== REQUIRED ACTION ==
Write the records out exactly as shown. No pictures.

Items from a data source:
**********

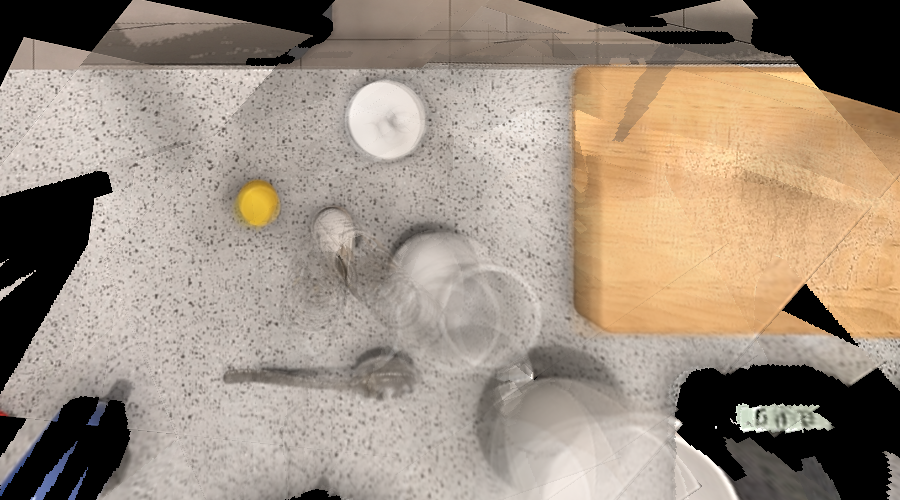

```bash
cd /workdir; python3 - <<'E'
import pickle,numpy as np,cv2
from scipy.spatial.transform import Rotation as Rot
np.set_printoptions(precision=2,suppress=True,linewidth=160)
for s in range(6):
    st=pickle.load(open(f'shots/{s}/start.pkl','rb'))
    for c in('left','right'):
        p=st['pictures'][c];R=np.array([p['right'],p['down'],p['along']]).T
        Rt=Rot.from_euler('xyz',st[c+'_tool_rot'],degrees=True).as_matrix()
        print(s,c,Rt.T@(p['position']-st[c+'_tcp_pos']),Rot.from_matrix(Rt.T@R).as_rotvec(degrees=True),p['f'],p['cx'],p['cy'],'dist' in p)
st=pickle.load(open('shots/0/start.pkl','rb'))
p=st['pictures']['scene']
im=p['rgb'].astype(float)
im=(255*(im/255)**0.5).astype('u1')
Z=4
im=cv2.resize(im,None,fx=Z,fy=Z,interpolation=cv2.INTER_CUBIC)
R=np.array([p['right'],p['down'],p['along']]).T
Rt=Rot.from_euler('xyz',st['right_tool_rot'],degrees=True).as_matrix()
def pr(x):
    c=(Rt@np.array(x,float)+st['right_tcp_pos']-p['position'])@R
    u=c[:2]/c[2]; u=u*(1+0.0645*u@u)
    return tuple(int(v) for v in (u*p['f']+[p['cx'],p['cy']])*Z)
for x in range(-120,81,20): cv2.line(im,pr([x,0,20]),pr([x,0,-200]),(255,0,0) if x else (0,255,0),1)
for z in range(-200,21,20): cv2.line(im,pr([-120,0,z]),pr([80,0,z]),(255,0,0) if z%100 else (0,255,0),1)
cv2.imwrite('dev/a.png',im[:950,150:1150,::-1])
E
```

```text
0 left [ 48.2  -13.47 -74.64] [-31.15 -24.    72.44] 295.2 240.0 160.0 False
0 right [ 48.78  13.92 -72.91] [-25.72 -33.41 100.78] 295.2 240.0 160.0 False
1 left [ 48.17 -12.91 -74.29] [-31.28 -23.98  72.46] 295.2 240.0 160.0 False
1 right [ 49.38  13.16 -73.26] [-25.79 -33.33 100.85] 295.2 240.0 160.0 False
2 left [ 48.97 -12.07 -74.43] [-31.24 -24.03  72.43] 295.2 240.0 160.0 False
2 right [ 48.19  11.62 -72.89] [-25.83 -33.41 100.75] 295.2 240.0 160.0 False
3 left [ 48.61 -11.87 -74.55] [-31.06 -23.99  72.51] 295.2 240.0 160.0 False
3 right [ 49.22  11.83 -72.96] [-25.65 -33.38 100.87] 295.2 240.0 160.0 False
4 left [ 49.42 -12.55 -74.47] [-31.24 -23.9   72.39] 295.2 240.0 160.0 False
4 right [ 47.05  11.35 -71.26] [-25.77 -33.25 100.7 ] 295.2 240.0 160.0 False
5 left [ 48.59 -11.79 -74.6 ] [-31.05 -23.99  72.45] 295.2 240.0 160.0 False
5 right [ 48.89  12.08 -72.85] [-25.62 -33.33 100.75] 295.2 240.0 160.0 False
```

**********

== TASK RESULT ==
```bash
cd /workdir; python3 - <<'E'
import pickle,numpy as np,cv2
from scipy.spatial.transform import Rotation as Rot
np.set_printoptions(precision=2,suppress=True,linewidth=160)
for s in range(6):
    st=pickle.load(open(f'shots/{s}/start.pkl','rb'))
    for c in('left','right'):
        p=st['pictures'][c];R=np.array([p['right'],p['down'],p['along']]).T
        Rt=Rot.from_euler('xyz',st[c+'_tool_rot'],degrees=True).as_matrix()
        print(s,c,Rt.T@(p['position']-st[c+'_tcp_pos']),Rot.from_matrix(Rt.T@R).as_rotvec(degrees=True),p['f'],p['cx'],p['cy'],'dist' in p)
st=pickle.load(open('shots/0/start.pkl','rb'))
p=st['pictures']['scene']
im=p['rgb'].astype(float)
im=(255*(im/255)**0.5).astype('u1')
Z=4
im=cv2.resize(im,None,fx=Z,fy=Z,interpolation=cv2.INTER_CUBIC)
R=np.array([p['right'],p['down'],p['along']]).T
Rt=Rot.from_euler('xyz',st['right_tool_rot'],degrees=True).as_matrix()
def pr(x):
    c=(Rt@np.array(x,float)+st['right_tcp_pos']-p['position'])@R
    u=c[:2]/c[2]; u=u*(1+0.0645*u@u)
    return tuple(int(v) for v in (u*p['f']+[p['cx'],p['cy']])*Z)
for x in range(-120,81,20): cv2.line(im,pr([x,0,20]),pr([x,0,-200]),(255,0,0) if x else (0,255,0),1)
for z in range(-200,21,20): cv2.line(im,pr([-120,0,z]),pr([80,0,z]),(255,0,0) if z%100 else (0,255,0),1)
cv2.imwrite('dev/a.png',im[:950,150:1150,::-1])
E
```

```text
0 left [ 48.2  -13.47 -74.64] [-31.15 -24.    72.44] 295.2 240.0 160.0 False
0 right [ 48.78  13.92 -72.91] [-25.72 -33.41 100.78] 295.2 240.0 160.0 False
1 left [ 48.17 -12.91 -74.29] [-31.28 -23.98  72.46] 295.2 240.0 160.0 False
1 right [ 49.38  13.16 -73.26] [-25.79 -33.33 100.85] 295.2 240.0 160.0 False
2 left [ 48.97 -12.07 -74.43] [-31.24 -24.03  72.43] 295.2 240.0 160.0 False
2 right [ 48.19  11.62 -72.89] [-25.83 -33.41 100.75] 295.2 240.0 160.0 False
3 left [ 48.61 -11.87 -74.55] [-31.06 -23.99  72.51] 295.2 240.0 160.0 False
3 right [ 49.22  11.83 -72.96] [-25.65 -33.38 100.87] 295.2 240.0 160.0 False
4 left [ 49.42 -12.55 -74.47] [-31.24 -23.9   72.39] 295.2 240.0 160.0 False
4 right [ 47.05  11.35 -71.26] [-25.77 -33.25 100.7 ] 295.2 240.0 160.0 False
5 left [ 48.59 -11.79 -74.6 ] [-31.05 -23.99  72.45] 295.2 240.0 160.0 False
5 right [ 48.89  12.08 -72.85] [-25.62 -33.33 100.75] 295.2 240.0 160.0 False
```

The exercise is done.